Readiness should not mean:

  • Every feature backend is healthy
  • The pod has already converged to the newest desired digest for every feature
  • A background refresh attempt succeeded most recently

Operationally, this gives the correct behavior for hospital environments:

  • New pods do not enter service until they have a complete local artifact set
  • Existing pods stay in service while newer frontend artifacts are being fetched and validated
  • Feature-specific backend failures surface as feature health issues, not full-host readiness failures

Customer deployments

Customers choose which product groups to deploy. A customer who doesn't use appointments excludes appointments-domain from their environment — the host simply doesn't serve those features.

yaml
# Full environment (all features)
applications:
  - stage: production
    productGroups:
      - favn-runtime
      - iam
      - patientlist-domain
      - appointments-domain
      - forms-domain

# Minimal environment (subset)
applications:
  - stage: production
    productGroups:
      - favn-runtime
      - iam
      - patientlist-domain

Customers pin versions independently per feature through their stage-specific values. There is no "all-or-nothing" upgrade.

The host doesn't break if a feature's backend is missing. Server functions return 503 (endpoint unreachable) — other features are completely unaffected.

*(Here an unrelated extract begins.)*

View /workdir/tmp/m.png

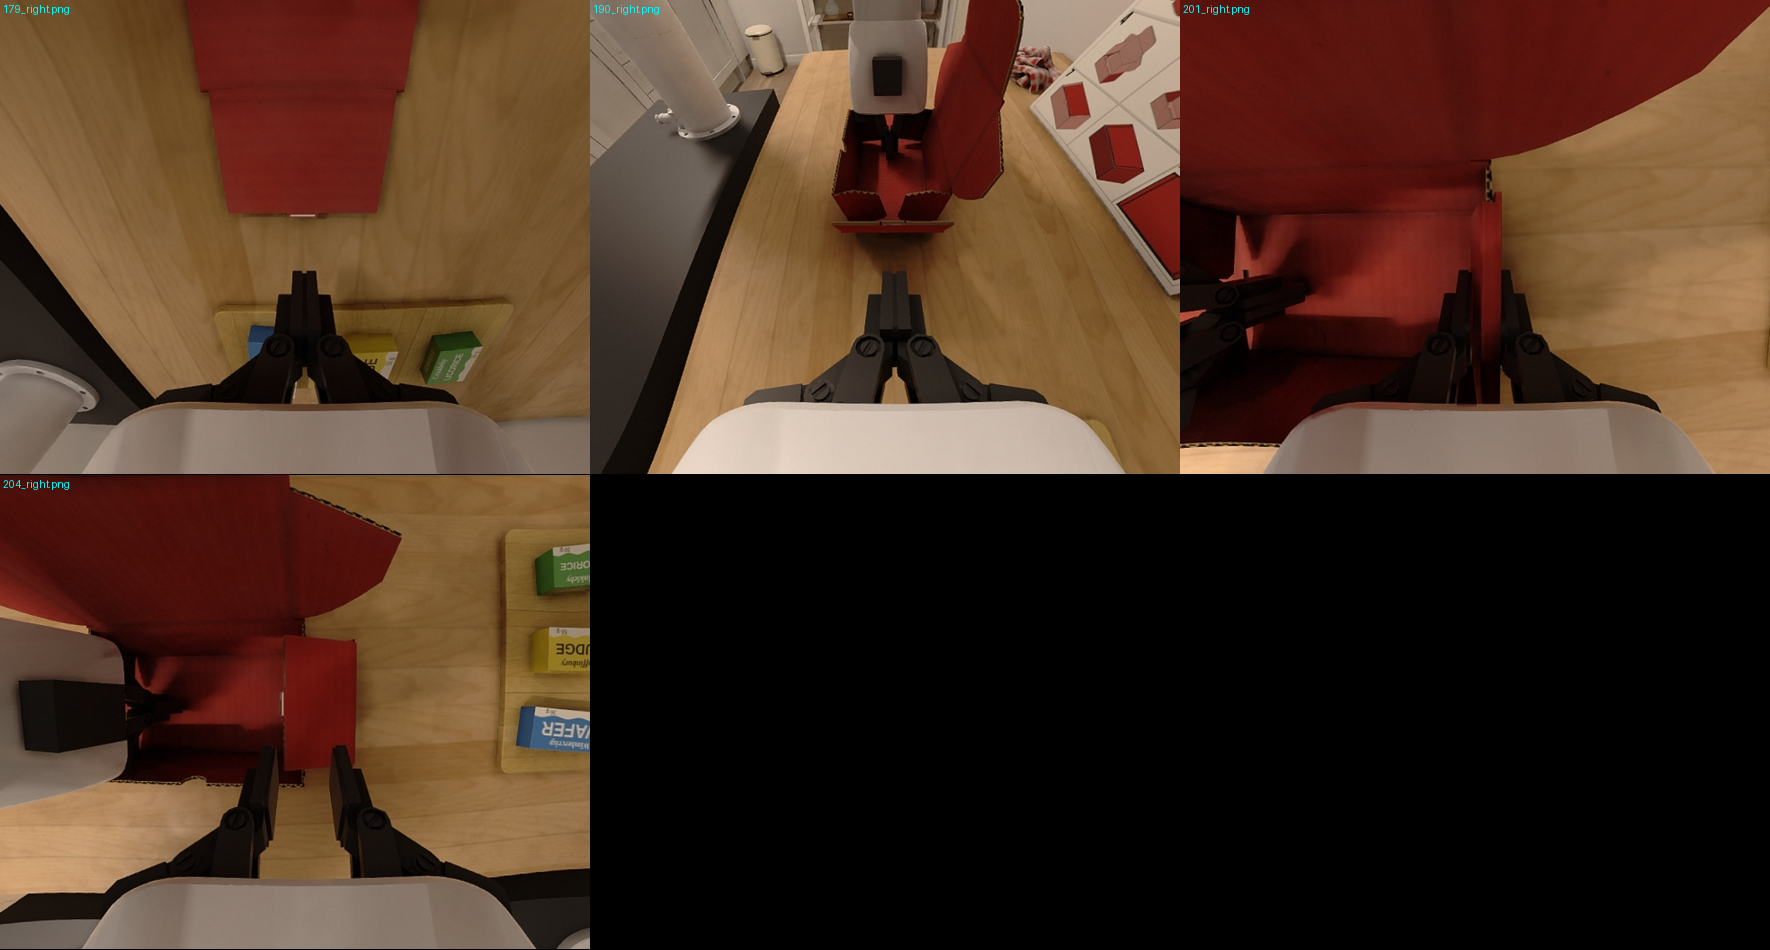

Example: full GitOps walkthrough

Repository structure

smud-gitops/
  environments/
    productGroups.yaml            # defines what belongs together
    dips-dev.yaml                 # DIPS internal development
    customer-ahus.yaml            # Akershus universitetssykehus
  products/
    favn-host/                    # Pilar Runtime host (Team Pilar)
      product.yaml
      production/
        app.yaml
        values.yaml
    favn-feature-patientlist/     # feature registration (team-patientlist)
      product.yaml
      production/
        app.yaml
        values.yaml
    patientlistservice/           # backend (team-patientlist)
      product.yaml
      production/
        app.yaml
        values.yaml

Upgrading a single feature

The patientlist team ships version 1.3.0:

  1. Team bumps version in manifest.json to "1.3.0" and merges
  2. Platform CI builds, signs, pushes favn-feature-patientlist:1.3.0 to ACR, and resolves the digest
  3. Team or CI bot updates image in products/favn-feature-patientlist/development/values.yaml
  4. SMUD deploys → ConfigMap updated → sidecar pulls new image → host reloads
  5. Team promotes through stages → customers get the update on their own schedule

Declaring backend dependencies in the manifest

Features should also declare backend dependencies in the manifest infrastructure field. This is metadata — the host does not enforce it. It exists for the Admin UI, health endpoints, and pnpm run doctor:

json
{
  "id": "feature-patientlist",
  "infrastructure": {
    "services": ["patientlistservice"],
    "productGroup": "patientlist-domain"
  },
  "serverFunctions": {
    "endpoint": "http://patientlistservice.your-namespace.svc.cluster.local/rpc",
    "exports": ["getPatients", "searchPatients"]
  }
}

Keep manifest and SMUD in sync

The manifest's infrastructure.services should mirror the feature registration's dependencyManager. The manifest is what developers and the Admin UI see; dependencyManager is what SMUD enforces.

Transition to cloud CDN

The ConfigMap-based discovery makes cloud CDN migration straightforward. Today, the ConfigMap points to an OCI image. Tomorrow, it can point to a CDN base URL:

yaml
# Today: OCI image (sidecar pulls and extracts)
data:
  featureId: feature-patientlist
  image: registry.dips.no/favn-feature-patientlist@sha256:abc123...

# Future: cloud CDN (sidecar fetches from CDN)
data:
  featureId: feature-patientlist
  cdnBaseUrl: https://your-cdn.azureedge.net/feature-patientlist/

In CDN mode, the sidecar fetches <cdnBaseUrl>/releases.json (signed), resolves the active version, and downloads the versioned assets. The host's trust model (signatures + SRI) is transport-agnostic.

The same readiness and staging rules still apply in CDN mode: populate the shared artifacts directory before readiness, keep version directories immutable, and atomically swap only the small metadata files that change active state.

For the full migration path, see Asset Distribution — Cloud CDN.